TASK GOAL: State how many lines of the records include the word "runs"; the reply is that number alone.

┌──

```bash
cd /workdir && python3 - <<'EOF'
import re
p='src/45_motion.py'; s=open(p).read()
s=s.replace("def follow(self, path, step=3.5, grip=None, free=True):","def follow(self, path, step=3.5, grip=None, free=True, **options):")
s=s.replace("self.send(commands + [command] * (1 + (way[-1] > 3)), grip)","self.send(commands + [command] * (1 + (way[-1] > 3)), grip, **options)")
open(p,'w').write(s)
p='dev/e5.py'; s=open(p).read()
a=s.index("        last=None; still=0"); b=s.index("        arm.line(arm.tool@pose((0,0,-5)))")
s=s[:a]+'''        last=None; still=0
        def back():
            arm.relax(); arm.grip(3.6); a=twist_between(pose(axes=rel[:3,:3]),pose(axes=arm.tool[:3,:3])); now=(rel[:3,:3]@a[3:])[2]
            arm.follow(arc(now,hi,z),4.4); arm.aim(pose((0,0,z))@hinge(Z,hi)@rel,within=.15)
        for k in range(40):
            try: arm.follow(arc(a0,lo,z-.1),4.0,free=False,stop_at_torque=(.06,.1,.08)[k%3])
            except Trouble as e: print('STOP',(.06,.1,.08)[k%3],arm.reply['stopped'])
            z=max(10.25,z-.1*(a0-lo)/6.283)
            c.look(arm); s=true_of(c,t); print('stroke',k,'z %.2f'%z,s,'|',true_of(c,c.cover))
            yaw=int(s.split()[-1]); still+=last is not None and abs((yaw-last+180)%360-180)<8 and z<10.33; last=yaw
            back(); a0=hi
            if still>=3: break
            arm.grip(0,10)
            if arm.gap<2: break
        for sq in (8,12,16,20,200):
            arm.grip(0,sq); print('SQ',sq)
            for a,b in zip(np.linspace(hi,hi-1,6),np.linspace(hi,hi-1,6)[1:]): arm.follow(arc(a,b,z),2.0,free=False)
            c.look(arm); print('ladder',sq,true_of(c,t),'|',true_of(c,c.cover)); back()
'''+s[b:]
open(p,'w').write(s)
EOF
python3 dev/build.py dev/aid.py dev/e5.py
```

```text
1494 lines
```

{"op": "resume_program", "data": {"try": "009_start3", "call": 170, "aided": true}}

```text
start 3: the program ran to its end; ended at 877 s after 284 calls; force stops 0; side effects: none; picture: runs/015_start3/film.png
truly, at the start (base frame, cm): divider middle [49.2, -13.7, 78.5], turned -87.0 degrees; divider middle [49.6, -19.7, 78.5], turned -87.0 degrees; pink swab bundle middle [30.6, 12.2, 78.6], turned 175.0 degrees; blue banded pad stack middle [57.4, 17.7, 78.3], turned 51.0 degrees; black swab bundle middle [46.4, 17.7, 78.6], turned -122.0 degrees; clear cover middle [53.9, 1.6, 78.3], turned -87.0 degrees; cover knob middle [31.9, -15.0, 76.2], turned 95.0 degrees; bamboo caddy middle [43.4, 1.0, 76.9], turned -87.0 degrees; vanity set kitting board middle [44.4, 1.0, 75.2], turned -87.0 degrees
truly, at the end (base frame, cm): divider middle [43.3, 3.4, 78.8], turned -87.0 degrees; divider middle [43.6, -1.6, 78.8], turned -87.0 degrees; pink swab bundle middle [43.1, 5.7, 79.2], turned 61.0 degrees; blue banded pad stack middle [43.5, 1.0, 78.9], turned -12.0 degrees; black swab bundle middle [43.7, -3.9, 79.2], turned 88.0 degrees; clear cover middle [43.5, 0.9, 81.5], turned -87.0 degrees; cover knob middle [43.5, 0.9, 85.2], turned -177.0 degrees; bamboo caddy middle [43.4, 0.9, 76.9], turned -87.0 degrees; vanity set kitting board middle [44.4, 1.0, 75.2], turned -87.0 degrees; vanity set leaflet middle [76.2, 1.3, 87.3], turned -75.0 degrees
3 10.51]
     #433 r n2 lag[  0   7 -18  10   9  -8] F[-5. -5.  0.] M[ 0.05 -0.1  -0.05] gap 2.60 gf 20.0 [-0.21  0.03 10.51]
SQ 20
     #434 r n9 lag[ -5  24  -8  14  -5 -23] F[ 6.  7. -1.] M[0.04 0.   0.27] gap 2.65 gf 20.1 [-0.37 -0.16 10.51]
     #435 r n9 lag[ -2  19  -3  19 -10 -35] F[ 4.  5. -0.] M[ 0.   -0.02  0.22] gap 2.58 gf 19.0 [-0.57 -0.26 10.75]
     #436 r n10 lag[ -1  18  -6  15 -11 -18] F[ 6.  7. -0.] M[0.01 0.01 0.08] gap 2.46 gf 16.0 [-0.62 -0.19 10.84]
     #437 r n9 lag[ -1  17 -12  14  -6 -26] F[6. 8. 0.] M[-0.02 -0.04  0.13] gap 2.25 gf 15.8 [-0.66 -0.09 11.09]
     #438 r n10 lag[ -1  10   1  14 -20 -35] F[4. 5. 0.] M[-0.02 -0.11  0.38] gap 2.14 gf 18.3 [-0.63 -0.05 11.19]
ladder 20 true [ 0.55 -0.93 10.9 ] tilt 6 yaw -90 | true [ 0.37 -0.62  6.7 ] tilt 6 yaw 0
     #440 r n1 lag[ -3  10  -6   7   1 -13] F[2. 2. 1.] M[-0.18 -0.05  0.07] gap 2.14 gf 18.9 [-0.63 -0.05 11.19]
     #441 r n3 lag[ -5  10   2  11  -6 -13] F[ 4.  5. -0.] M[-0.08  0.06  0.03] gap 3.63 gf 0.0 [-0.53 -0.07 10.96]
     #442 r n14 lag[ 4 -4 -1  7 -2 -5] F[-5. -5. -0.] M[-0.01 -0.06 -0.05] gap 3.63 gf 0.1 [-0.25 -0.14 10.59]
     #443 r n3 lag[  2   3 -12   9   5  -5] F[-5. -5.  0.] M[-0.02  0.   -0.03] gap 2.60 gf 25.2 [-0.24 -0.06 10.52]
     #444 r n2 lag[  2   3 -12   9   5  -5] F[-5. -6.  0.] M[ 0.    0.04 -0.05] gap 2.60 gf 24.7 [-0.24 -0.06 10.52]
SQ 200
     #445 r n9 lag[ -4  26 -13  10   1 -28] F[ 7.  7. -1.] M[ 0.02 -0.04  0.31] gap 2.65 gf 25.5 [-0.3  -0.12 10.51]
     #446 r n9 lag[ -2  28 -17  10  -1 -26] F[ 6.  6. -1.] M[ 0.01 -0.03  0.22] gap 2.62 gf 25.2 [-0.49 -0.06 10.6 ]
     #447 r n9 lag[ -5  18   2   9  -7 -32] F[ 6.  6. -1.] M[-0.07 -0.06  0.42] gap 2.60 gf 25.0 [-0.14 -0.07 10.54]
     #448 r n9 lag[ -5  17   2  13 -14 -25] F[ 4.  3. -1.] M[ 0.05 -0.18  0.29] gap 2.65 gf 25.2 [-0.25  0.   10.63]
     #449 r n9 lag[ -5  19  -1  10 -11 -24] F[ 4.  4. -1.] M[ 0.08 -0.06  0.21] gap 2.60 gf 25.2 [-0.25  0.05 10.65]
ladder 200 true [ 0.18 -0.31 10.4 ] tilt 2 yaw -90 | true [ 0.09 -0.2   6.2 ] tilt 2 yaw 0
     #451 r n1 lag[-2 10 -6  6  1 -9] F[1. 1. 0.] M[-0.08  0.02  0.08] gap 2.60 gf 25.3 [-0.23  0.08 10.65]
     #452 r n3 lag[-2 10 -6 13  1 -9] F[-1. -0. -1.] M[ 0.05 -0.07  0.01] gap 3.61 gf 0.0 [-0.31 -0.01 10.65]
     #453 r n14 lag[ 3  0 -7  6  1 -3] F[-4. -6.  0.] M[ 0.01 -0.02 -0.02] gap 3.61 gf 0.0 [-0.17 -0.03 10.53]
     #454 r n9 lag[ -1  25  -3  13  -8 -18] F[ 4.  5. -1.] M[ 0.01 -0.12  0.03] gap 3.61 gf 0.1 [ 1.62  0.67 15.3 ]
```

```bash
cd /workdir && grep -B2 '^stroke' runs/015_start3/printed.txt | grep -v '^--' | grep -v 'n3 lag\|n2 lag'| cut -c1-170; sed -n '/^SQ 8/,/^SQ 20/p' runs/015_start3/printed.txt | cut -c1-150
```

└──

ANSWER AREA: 2